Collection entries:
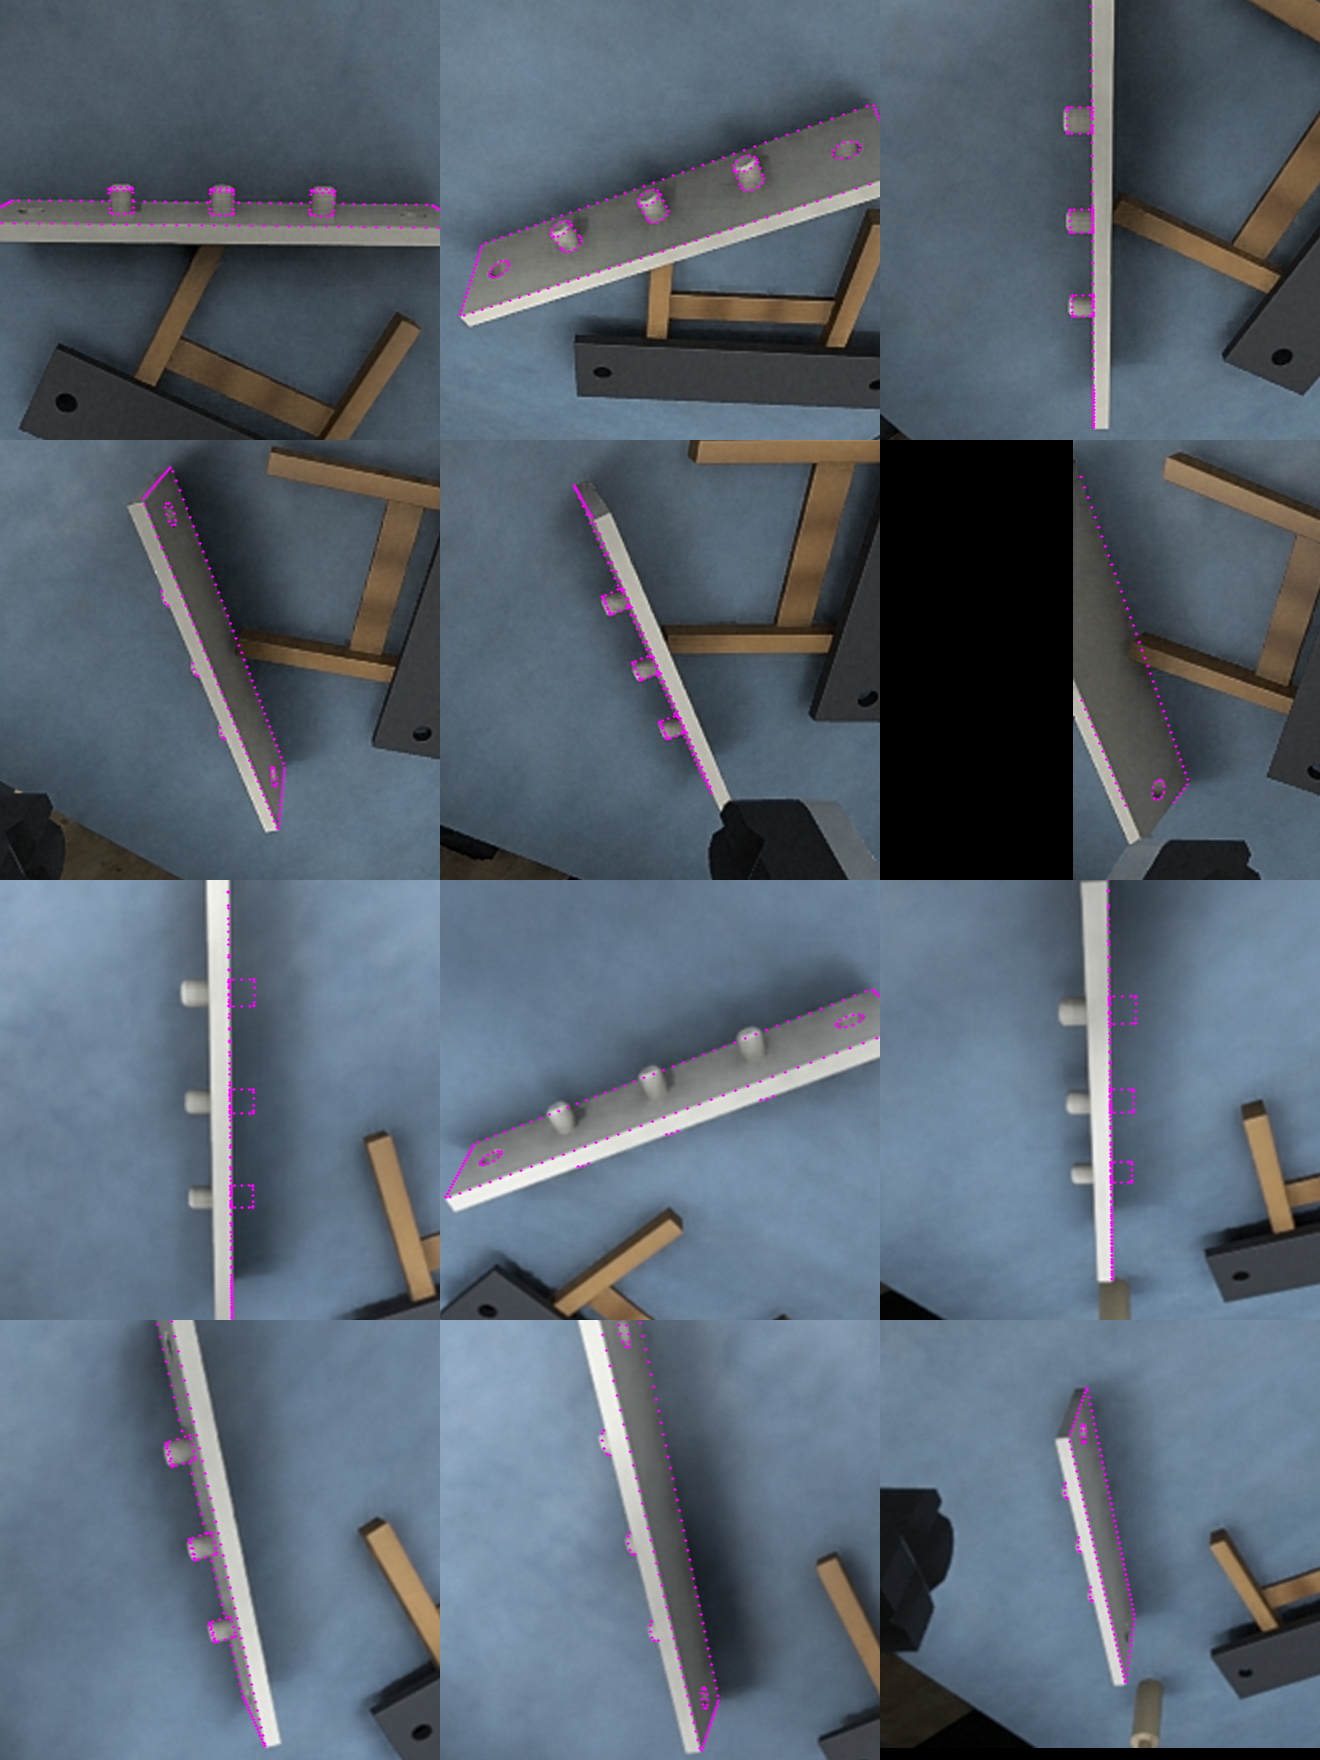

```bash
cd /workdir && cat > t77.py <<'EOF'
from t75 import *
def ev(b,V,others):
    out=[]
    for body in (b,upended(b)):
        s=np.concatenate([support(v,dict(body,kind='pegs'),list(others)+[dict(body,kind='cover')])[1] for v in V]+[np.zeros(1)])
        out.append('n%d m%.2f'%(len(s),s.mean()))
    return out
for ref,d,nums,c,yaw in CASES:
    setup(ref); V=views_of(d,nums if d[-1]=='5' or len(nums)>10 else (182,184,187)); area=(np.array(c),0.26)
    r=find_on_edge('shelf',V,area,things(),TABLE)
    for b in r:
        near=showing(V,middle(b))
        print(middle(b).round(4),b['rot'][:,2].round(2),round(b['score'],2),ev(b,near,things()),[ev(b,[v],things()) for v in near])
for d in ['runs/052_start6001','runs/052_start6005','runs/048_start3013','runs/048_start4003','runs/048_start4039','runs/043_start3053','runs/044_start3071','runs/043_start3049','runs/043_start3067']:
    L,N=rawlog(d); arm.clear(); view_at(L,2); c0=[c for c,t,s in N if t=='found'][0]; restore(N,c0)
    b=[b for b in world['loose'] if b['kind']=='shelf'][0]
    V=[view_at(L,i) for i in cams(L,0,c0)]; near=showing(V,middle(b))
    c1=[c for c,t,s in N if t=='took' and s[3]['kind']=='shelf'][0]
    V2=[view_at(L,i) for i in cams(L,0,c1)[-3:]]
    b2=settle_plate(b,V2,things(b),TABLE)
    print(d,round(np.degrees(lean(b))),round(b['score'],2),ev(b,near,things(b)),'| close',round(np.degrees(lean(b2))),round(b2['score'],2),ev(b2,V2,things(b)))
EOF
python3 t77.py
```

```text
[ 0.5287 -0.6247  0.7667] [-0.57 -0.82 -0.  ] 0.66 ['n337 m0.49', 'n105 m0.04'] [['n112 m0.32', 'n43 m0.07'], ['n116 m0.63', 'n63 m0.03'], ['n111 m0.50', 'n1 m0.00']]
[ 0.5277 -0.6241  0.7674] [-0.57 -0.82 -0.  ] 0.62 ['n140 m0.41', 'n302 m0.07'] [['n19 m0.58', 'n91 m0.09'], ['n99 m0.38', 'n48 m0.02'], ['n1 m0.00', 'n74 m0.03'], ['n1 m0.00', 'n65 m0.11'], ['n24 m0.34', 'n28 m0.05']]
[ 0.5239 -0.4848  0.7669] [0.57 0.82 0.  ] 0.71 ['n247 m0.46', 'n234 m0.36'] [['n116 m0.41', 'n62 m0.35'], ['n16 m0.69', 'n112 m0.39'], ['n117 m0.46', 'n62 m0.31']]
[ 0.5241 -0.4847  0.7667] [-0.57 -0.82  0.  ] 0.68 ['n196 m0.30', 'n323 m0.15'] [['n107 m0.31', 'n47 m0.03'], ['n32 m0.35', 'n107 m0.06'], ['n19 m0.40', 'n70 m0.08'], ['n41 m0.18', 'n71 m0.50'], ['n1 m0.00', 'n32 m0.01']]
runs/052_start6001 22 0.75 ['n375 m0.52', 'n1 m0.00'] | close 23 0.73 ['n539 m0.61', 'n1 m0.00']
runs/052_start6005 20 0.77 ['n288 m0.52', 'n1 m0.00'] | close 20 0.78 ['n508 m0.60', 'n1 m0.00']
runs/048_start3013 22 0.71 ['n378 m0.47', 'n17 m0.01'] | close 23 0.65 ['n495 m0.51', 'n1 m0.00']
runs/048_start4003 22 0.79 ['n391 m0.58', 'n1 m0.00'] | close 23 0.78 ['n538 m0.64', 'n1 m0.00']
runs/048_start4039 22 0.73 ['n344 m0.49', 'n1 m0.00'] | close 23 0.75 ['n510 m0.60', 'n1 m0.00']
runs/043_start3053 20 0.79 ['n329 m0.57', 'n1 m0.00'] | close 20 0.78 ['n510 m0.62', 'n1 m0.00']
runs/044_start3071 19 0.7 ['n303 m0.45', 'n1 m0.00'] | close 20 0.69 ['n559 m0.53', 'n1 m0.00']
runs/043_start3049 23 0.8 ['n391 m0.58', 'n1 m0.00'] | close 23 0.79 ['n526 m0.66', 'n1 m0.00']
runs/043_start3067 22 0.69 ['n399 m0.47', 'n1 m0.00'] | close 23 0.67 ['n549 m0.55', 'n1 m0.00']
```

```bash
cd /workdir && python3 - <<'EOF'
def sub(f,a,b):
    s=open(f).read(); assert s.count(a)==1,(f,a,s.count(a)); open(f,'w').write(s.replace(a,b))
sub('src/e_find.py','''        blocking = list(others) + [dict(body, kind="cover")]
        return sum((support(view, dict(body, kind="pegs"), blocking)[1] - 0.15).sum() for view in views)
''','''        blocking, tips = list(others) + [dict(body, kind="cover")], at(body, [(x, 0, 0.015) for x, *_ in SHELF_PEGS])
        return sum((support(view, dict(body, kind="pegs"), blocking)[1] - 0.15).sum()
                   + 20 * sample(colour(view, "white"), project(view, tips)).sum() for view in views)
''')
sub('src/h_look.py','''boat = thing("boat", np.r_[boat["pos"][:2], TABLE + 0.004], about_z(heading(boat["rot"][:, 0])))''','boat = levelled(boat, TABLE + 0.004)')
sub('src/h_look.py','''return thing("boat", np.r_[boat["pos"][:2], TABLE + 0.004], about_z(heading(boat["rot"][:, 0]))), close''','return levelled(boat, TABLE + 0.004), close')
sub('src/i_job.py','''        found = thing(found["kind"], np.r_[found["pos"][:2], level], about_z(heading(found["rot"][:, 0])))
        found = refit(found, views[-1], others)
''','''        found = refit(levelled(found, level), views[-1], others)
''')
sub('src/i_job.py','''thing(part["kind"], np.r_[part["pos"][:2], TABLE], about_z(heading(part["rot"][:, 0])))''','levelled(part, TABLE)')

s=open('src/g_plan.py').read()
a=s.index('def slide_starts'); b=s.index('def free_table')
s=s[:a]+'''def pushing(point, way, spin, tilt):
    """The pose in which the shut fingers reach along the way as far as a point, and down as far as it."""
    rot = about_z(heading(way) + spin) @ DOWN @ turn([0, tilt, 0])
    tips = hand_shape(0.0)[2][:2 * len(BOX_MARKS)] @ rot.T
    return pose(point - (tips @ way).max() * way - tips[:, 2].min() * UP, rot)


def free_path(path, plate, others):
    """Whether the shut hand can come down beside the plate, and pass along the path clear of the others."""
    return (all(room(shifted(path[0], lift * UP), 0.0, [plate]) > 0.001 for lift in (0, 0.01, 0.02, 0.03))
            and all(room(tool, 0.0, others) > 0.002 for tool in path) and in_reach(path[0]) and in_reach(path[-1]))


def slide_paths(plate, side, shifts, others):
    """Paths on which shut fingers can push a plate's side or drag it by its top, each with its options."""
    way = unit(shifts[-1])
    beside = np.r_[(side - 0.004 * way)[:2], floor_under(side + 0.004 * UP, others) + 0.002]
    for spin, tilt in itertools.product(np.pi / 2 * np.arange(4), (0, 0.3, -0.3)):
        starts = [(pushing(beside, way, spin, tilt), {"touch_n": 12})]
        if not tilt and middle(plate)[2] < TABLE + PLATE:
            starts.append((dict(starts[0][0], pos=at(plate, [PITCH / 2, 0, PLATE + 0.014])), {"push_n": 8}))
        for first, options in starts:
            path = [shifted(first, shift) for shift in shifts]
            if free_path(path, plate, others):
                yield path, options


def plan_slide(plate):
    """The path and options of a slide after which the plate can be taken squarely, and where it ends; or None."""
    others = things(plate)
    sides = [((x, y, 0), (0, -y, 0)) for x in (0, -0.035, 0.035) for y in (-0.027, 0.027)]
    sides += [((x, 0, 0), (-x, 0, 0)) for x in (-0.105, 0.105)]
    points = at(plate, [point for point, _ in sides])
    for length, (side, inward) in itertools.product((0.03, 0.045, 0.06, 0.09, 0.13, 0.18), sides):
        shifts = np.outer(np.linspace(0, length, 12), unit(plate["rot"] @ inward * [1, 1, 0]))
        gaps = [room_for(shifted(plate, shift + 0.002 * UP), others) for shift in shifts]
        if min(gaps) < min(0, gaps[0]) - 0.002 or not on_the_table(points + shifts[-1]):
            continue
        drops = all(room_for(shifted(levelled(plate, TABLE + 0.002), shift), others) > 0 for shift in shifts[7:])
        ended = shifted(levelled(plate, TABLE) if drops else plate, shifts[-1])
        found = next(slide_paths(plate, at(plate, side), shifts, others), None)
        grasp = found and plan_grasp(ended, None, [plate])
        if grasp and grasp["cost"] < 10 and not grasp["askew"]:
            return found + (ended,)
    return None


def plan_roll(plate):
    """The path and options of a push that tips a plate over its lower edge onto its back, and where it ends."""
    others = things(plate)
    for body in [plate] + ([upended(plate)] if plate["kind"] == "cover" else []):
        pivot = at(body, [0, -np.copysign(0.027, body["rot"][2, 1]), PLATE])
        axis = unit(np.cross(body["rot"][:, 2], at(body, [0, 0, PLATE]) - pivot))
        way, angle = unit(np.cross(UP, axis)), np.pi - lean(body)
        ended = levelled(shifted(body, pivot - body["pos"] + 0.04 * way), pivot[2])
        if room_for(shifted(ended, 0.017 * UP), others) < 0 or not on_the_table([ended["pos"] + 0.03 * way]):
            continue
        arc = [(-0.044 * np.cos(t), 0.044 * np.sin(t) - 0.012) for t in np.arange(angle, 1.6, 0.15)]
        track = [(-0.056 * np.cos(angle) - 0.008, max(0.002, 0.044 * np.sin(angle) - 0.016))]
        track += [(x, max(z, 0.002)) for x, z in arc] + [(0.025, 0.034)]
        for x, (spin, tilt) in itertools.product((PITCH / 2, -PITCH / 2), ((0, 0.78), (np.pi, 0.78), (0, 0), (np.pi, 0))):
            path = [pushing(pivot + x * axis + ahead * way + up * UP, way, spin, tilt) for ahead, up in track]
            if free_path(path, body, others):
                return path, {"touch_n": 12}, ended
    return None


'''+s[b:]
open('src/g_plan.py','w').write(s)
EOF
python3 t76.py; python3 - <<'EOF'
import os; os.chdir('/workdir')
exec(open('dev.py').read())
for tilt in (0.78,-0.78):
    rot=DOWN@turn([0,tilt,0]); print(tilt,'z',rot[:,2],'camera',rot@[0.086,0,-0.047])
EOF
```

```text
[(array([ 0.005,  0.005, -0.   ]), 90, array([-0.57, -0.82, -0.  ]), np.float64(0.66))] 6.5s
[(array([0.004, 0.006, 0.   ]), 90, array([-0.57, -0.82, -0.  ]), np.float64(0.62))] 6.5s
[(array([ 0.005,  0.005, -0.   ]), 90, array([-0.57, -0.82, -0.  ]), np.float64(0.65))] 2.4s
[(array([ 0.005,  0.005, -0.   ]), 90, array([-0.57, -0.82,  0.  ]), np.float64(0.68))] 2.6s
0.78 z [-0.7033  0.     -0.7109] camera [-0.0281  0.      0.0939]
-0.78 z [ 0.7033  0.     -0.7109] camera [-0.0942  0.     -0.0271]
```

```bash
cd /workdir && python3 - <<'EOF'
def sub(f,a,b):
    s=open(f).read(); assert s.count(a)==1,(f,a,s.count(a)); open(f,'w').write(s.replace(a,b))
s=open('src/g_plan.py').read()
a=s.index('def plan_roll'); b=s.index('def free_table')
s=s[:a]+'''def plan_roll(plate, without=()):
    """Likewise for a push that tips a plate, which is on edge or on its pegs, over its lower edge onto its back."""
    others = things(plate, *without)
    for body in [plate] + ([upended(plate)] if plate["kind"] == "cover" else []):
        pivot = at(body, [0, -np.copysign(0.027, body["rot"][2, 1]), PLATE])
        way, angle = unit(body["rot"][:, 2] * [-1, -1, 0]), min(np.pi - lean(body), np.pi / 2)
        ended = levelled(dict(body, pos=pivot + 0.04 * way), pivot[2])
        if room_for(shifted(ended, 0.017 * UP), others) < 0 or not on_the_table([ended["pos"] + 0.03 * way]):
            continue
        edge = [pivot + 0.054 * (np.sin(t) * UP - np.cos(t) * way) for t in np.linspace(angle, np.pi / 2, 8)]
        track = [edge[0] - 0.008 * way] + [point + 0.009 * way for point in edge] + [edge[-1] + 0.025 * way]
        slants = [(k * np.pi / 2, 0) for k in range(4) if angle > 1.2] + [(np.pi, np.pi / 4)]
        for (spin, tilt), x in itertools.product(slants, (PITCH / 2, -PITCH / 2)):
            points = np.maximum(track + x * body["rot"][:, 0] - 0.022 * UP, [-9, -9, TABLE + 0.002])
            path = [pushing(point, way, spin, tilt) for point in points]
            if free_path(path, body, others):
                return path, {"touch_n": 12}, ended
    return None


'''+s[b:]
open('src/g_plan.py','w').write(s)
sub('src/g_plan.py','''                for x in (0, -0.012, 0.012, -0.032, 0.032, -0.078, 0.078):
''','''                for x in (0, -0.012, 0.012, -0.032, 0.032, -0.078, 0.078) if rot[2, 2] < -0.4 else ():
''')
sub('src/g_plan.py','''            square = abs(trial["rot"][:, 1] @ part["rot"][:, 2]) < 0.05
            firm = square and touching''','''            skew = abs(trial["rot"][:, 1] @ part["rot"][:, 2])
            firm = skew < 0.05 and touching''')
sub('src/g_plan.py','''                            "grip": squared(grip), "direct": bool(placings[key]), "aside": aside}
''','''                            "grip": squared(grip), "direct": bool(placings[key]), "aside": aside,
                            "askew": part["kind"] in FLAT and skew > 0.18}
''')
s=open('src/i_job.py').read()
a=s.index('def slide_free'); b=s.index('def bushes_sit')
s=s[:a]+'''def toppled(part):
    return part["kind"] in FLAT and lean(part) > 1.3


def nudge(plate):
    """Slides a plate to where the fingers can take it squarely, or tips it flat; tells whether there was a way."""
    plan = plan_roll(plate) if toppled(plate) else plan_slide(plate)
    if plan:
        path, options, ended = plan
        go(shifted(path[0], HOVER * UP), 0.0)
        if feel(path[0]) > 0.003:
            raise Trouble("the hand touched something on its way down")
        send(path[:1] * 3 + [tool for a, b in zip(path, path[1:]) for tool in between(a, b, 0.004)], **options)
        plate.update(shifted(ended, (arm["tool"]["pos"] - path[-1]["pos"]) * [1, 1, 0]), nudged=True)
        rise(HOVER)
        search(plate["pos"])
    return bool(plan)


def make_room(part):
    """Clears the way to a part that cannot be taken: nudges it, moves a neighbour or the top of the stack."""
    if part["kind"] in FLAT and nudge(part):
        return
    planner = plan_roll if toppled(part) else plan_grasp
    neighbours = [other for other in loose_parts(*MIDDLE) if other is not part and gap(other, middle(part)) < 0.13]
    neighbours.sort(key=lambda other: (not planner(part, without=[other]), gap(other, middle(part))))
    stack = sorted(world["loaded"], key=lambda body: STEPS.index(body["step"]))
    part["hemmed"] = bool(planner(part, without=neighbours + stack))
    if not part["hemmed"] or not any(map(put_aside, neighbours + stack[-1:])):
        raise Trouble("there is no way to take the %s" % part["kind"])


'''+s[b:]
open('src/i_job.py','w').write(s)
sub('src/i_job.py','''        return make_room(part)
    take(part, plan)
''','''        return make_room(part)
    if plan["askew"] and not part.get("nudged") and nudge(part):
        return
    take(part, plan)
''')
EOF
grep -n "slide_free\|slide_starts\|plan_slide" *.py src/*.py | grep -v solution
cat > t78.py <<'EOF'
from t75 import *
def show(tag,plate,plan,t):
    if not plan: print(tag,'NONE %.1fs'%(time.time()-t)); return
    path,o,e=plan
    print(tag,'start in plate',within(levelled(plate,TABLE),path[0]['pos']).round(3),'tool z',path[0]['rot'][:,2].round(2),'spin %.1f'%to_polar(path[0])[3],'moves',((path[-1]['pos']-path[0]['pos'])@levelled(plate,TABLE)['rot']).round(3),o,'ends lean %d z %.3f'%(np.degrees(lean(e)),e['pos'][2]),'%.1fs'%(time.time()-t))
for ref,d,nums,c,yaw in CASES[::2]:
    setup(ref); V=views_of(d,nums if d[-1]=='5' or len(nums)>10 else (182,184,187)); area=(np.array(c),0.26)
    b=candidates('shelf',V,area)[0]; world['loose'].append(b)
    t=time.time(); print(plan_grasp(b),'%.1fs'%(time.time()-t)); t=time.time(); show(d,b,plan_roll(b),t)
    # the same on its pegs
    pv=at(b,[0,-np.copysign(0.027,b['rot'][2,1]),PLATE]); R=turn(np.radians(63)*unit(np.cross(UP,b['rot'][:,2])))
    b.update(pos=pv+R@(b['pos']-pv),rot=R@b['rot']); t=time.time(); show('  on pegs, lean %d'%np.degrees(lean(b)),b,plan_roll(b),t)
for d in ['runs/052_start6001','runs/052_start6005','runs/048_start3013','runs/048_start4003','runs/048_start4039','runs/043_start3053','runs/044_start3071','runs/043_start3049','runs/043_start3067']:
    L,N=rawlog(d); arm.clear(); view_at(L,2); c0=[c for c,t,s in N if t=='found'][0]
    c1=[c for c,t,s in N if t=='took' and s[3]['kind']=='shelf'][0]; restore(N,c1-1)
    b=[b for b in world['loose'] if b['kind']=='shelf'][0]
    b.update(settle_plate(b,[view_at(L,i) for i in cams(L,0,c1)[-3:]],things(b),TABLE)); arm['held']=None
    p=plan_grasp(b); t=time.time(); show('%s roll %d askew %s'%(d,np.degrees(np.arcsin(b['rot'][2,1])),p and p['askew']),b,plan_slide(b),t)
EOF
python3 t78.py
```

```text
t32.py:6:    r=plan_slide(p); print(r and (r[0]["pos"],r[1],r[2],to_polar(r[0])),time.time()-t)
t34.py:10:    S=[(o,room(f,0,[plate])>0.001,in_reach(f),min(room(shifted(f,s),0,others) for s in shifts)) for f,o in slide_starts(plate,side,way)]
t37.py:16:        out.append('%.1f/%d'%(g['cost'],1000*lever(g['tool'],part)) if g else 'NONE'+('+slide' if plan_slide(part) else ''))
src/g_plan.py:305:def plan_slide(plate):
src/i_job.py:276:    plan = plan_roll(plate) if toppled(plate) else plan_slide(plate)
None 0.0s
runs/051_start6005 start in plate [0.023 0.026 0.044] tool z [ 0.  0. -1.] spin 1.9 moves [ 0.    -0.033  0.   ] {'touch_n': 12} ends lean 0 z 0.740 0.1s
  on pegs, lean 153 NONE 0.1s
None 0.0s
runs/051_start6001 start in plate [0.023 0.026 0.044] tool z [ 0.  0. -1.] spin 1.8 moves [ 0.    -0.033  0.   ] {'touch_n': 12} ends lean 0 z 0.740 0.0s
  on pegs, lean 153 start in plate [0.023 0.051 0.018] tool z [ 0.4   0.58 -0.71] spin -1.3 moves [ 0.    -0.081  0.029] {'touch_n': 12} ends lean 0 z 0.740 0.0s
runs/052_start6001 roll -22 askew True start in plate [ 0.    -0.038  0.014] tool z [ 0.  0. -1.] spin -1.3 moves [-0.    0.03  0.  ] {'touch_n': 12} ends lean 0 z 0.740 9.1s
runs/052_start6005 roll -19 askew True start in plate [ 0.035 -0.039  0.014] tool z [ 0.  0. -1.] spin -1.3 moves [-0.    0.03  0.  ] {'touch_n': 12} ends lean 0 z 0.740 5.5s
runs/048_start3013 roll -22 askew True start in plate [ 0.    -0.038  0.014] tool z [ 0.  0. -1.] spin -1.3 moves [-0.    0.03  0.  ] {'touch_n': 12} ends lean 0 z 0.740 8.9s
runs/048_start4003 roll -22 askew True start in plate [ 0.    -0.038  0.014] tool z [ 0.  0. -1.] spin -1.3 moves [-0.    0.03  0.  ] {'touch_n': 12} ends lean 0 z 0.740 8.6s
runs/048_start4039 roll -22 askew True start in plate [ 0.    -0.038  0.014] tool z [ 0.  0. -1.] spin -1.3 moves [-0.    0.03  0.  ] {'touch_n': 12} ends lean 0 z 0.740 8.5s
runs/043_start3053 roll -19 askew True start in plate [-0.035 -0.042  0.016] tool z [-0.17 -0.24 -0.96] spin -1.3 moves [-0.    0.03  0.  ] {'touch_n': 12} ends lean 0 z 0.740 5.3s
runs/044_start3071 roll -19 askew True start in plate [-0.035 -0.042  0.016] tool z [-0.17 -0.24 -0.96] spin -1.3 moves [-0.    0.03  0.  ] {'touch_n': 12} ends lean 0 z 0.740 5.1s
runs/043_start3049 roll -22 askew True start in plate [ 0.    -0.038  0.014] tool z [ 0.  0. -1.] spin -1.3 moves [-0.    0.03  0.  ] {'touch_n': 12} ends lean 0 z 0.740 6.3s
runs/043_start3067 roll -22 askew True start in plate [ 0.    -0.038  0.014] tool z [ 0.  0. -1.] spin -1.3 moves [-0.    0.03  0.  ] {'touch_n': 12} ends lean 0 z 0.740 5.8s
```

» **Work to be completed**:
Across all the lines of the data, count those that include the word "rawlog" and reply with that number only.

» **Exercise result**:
2